McLaren: By bringing greater efficiency into some of these processes, they’ll see improvements. A lot of districts are coming to grips with the fact that they have an aging workforce. In our world we call this the “silver tsunami.“ We’re set to lose almost half of our teachers to retirement over the next 10 years.  By 2020 half of the global workforce will be millennials. We have to recruit in a different, more technologically enabled way, and in a more social way to meet the talent where they are already living, which is online.
Eisele-Dyrli: Getting to our final question of our survey: Over the next 12-18 months, will resources and funding for talent management in your district increase, stay the same, or decrease? Just 14.6 percent of respondents said it will increase. A vast majority, 71.4 percent, said it will stay the same. And then there’s another 14 percent who said it will decrease.
McLaren: You are very lucky if you’re in the 15 percent that are getting increases in budget to do this work. The rest of us, the other 85 percent, are being told, “You have to do more with less or do better with the same.”

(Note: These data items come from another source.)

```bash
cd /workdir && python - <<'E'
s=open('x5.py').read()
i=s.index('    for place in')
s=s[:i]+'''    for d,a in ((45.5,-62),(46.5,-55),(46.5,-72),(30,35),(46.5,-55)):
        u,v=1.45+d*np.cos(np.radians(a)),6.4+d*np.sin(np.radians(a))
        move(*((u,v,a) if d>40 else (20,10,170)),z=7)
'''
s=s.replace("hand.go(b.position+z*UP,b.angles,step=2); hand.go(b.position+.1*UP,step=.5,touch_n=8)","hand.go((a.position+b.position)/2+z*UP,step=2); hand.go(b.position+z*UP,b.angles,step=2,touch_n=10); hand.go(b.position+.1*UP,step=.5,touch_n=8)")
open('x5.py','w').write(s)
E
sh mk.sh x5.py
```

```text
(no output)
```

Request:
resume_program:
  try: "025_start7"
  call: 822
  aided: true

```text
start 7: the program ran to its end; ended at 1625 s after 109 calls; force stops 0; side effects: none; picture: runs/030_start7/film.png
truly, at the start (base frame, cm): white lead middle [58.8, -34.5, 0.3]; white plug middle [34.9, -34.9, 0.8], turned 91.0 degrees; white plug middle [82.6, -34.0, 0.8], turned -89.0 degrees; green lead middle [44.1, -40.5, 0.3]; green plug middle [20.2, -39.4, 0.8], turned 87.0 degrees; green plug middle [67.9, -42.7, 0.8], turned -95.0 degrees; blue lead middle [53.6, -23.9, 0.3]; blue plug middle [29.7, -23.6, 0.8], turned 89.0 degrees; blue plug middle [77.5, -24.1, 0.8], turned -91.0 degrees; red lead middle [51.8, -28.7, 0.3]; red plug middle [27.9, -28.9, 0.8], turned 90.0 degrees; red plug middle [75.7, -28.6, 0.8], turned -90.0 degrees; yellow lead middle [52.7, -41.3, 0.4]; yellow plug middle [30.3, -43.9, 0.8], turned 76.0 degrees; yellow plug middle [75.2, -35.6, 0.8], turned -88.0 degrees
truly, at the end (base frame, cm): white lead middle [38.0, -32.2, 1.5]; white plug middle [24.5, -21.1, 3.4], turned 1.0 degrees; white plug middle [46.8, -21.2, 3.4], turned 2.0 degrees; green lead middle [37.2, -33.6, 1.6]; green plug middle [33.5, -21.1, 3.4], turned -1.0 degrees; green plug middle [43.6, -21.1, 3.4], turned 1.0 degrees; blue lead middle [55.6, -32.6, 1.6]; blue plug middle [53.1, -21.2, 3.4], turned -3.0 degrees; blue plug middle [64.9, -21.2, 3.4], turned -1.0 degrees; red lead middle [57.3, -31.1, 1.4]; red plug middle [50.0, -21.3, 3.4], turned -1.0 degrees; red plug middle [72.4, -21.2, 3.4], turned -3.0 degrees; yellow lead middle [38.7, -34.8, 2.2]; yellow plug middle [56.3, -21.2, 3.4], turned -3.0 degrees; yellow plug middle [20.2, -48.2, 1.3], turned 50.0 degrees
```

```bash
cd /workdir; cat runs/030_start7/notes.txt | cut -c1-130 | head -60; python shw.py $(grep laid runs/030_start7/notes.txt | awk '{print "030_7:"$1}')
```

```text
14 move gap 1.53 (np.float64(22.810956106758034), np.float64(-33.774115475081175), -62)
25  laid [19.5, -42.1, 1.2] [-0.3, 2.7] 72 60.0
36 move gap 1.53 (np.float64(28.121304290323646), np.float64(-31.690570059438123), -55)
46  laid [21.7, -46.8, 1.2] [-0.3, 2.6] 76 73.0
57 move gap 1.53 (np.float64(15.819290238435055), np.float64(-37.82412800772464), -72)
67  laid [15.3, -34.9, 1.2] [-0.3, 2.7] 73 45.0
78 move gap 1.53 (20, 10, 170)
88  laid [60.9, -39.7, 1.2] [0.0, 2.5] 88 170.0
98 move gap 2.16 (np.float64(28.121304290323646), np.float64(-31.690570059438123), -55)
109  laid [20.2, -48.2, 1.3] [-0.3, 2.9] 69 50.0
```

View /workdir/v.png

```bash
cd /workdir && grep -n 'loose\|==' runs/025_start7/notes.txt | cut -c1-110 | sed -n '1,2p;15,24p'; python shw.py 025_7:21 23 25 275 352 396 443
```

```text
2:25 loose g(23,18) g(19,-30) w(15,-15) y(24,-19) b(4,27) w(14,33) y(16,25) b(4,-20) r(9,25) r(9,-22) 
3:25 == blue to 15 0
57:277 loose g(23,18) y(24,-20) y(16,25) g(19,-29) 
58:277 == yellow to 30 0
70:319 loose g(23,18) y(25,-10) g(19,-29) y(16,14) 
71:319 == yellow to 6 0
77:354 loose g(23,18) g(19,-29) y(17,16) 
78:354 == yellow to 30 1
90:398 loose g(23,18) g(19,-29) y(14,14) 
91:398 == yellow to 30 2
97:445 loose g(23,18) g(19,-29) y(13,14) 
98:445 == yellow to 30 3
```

We spend a lot of time talking to our clients and partners about how they can reallocate some of the money they are spending to be more effective in facing their challenges. Sometimes it may seem counterintuitive that investing in a technology solution will actually save you money, but it does when you reduce the cost of expenditure or even the cost of hiring. A small investment in technology will pay dividends and returns in meeting all of the needs and challenges that we’re facing.

We view all of this as a unified experience for an individual employee, as well as a unified experience for an administrator who is responsible for managing all these processes. Today we see a lot of bifurcation and silos around these processes. We are able to help consolidate the tools people are using so that they can see data more holistically. That way an individual has more clarity about where they are in your organization, where they could go, and then how to get there.

The opportunity is ripe for K-12 to engage strategic talent management practices and technologies to support their work and to subsequently have an impact on the students that we are all here to serve.